On 01/09, Srivatsa Vaddagiri wrote:
>
> On Fri, Dec 29, 2006 at 08:18:27PM +0300, Oleg Nesterov wrote:
> > Remove ->remove_sequence, ->insert_sequence, and ->work_done from struct
> > cpu_workqueue_struct. To implement flush_workqueue() we can queue a barrier
> > work on each CPU and wait for its completition.
>
> Oleg,
> Because of this change, was curious to know if this is possible:
>
>
> CPU0 CPU1
> (Thread0)
>
> flush_workqueue()
> queue_work(W1)
> flush_cpu_workqueue(cpu1)
> insert_barrier(B1)
> wait_on_completion();
>
> run_workqueue()
> W1.func();
> flush_workqueue();
> B1.func(); <- wakes Thread0
>
> The intention of barrier B1 was to wait untill W1 was -complete-. If
> W1.func()->....->something() were to call flush_workqueue on the same
> workqueue, then we would be returning from the barrier prematurely.
But there is nothing new?
insert_sequence = remove_sequence = 0.
queue_work(W1) sets insert_sequence = 1.
flush_cpu_workqueue(cpu1): wait until remove_sequence >= 1
Now suppose antother thread adds a work to cpu1 before W1.func()

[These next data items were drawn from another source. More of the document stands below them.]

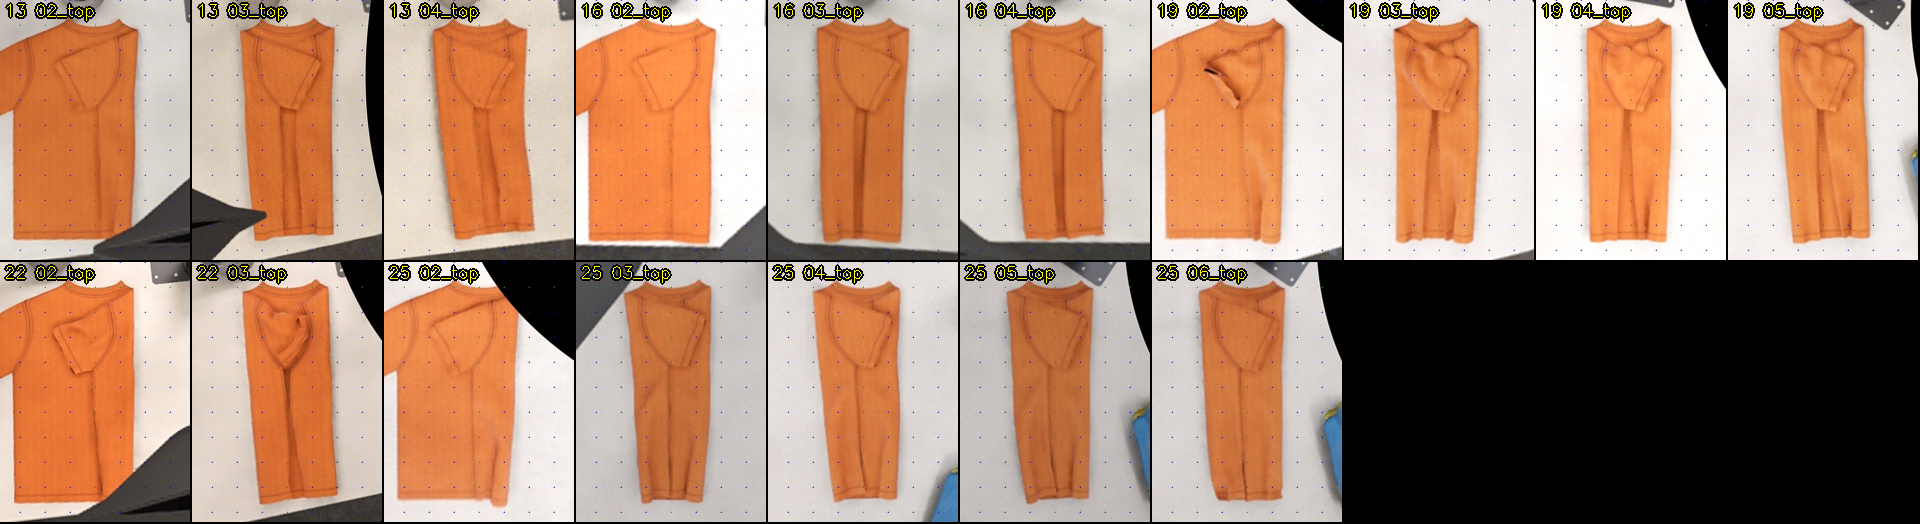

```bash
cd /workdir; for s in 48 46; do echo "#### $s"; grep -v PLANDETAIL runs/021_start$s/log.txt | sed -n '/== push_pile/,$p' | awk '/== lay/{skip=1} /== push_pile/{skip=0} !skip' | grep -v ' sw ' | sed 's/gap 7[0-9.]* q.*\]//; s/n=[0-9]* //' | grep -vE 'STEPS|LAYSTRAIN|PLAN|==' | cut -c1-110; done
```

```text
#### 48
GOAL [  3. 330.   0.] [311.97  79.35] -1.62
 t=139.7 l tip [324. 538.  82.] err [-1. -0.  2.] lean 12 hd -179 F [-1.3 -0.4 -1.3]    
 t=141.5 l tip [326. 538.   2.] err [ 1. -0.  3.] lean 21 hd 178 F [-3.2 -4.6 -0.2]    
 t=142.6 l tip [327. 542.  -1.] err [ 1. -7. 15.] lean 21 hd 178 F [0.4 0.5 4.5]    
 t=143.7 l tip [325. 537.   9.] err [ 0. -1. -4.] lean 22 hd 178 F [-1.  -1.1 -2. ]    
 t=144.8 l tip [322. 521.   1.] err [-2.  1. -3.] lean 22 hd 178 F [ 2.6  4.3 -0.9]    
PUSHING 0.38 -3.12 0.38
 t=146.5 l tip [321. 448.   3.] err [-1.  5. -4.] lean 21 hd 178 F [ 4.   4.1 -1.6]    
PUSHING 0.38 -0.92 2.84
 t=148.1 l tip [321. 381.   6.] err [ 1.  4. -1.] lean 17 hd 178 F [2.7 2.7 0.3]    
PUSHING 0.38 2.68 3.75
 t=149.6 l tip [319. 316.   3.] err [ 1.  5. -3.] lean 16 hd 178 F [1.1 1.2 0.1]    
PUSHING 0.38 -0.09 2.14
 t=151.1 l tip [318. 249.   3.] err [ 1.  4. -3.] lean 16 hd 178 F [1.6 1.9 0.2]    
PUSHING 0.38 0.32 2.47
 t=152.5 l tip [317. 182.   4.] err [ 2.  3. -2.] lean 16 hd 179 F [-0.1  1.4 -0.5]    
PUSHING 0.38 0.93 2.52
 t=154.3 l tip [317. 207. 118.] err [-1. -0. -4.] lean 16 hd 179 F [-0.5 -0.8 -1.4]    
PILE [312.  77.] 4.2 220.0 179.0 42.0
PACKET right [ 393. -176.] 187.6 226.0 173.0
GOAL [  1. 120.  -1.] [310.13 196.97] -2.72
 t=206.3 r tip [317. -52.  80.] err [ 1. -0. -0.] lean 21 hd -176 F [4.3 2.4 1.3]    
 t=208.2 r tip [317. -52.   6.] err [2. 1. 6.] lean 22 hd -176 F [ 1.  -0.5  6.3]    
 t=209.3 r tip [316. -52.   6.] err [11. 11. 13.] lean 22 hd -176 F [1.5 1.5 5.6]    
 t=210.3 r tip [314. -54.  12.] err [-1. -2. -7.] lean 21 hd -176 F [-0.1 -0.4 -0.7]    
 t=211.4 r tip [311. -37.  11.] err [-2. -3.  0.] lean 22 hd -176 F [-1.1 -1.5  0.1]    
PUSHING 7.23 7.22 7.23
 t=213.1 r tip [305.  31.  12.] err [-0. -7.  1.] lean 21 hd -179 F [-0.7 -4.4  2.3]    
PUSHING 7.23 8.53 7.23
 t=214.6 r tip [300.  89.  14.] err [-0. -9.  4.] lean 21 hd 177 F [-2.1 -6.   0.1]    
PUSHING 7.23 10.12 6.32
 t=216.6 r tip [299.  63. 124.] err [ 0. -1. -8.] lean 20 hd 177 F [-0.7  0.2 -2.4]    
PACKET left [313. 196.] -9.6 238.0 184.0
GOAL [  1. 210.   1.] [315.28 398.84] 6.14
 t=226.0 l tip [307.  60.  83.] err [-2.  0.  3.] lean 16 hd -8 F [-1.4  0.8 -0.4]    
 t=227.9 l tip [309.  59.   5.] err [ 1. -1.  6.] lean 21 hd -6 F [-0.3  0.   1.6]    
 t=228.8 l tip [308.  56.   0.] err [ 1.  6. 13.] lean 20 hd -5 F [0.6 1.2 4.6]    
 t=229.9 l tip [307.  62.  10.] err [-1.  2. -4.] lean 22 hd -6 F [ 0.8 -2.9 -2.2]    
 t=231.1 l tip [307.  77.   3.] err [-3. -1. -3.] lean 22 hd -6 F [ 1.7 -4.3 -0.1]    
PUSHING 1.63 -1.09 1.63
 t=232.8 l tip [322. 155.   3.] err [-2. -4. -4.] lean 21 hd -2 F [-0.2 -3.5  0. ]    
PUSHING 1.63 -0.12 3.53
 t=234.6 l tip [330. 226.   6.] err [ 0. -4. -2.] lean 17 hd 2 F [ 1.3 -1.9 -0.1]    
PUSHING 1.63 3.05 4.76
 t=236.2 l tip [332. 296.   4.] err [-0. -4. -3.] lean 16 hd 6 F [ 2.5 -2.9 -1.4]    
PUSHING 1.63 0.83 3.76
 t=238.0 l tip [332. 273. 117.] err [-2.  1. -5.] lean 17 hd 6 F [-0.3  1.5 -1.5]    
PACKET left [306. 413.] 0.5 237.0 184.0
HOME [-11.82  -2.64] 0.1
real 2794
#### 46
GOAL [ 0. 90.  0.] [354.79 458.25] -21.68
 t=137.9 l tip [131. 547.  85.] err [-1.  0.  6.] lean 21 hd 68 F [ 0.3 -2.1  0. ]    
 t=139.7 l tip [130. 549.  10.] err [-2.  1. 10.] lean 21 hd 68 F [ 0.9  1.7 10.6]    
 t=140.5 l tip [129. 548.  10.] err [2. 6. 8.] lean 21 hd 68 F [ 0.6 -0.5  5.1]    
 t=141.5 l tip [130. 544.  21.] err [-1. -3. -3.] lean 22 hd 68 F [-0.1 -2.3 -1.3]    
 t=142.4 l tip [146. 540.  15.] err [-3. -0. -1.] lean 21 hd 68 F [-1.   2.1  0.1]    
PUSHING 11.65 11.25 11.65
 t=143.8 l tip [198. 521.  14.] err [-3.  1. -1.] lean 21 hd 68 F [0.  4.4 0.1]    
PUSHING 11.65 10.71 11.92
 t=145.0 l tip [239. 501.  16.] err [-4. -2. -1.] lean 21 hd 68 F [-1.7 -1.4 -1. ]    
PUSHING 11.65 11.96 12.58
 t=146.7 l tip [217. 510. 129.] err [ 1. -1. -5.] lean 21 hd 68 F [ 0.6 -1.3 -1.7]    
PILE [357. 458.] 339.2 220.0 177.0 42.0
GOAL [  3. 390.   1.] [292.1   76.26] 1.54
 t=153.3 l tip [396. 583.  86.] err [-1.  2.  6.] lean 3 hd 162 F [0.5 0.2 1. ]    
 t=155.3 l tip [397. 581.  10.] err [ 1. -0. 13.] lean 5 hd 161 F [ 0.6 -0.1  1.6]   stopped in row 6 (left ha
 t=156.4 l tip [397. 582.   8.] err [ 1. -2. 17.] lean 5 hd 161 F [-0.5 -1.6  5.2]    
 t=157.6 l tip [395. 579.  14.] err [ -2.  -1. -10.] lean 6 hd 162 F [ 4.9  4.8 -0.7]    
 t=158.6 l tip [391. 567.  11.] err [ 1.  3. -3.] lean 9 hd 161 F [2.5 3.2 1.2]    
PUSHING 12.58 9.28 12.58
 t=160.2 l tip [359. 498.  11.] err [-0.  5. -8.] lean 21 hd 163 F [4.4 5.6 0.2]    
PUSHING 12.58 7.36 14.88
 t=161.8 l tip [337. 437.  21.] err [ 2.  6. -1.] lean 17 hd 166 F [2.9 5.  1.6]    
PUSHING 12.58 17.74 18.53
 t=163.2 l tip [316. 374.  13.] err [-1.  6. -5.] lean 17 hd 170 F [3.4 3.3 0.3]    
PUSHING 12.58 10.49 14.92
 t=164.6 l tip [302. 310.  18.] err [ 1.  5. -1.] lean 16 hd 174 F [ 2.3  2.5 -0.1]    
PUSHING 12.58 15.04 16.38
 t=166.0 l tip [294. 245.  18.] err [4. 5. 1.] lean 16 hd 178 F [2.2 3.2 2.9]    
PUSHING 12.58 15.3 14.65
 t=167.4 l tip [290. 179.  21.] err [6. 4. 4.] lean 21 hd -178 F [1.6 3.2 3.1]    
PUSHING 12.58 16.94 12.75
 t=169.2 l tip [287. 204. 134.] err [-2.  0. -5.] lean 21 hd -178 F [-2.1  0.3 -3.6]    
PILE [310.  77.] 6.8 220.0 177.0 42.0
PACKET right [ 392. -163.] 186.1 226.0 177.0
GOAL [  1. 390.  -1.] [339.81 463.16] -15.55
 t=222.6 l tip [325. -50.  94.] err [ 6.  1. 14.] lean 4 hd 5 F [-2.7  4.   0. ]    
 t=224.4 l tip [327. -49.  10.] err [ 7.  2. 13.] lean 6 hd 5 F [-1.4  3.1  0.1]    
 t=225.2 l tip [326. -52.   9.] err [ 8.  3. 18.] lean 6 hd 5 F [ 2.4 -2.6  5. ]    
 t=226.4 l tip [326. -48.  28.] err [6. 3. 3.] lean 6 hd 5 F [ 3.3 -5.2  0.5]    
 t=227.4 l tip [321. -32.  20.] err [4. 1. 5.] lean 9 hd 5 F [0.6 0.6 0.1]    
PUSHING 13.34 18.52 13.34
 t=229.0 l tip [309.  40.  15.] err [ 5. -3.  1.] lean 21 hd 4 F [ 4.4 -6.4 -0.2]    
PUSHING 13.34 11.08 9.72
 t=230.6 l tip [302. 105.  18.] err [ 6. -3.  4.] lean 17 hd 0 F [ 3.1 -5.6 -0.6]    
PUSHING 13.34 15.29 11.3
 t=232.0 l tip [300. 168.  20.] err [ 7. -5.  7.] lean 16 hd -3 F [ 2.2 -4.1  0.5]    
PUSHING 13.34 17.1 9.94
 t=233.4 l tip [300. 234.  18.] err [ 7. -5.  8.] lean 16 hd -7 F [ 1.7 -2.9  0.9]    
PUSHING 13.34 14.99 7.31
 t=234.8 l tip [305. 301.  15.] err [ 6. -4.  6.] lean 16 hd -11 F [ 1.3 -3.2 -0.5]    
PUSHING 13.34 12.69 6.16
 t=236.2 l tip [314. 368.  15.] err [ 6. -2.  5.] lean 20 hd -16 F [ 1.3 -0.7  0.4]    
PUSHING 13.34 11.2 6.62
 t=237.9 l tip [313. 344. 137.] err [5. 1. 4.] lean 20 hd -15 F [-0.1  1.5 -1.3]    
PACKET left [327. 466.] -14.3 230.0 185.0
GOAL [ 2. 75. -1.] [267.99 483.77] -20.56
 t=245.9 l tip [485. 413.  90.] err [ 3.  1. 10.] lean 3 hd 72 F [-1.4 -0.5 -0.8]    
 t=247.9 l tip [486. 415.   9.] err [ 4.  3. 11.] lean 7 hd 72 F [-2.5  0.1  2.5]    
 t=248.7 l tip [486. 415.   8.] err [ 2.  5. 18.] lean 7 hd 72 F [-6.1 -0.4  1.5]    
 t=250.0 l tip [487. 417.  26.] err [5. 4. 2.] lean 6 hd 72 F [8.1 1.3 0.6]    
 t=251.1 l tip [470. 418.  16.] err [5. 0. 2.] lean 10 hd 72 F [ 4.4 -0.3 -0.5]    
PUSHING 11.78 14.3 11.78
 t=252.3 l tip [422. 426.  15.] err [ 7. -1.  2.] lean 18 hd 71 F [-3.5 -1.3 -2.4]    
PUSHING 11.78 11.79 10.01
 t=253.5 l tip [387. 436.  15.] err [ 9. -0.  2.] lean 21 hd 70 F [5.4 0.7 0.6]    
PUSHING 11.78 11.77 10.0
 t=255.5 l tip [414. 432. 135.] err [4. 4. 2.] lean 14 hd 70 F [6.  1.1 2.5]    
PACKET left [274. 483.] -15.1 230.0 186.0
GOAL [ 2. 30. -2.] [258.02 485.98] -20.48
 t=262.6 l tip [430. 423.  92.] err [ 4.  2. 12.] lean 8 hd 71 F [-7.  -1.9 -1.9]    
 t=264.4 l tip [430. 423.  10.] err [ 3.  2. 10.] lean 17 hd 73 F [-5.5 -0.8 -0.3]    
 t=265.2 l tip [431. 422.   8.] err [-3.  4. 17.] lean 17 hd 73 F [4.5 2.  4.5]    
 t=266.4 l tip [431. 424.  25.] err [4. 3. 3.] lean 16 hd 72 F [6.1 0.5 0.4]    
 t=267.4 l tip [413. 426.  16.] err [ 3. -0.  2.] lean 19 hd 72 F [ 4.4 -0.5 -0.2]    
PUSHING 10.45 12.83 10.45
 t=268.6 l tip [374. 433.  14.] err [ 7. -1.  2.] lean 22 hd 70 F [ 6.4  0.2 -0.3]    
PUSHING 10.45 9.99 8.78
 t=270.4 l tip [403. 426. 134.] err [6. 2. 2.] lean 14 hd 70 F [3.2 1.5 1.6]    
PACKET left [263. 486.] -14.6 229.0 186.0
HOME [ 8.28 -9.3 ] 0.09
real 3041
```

calls flush_cpu_workqueue(cpu1). insert_sequence == 2.
When W1.func() does flush_workqueue(), run_workqueue() fires
that work, increments remove_sequence to 1 and wakes up Thread0.
In other words: currently flush_cpu_workqueue() waits until N
works form the queue will be flushed. If some work also does
flush_workqueue()->run_workqueue(), it just needs to execute one
"extra" work to confuse the first flush_cpu_workqueue().
Oleg.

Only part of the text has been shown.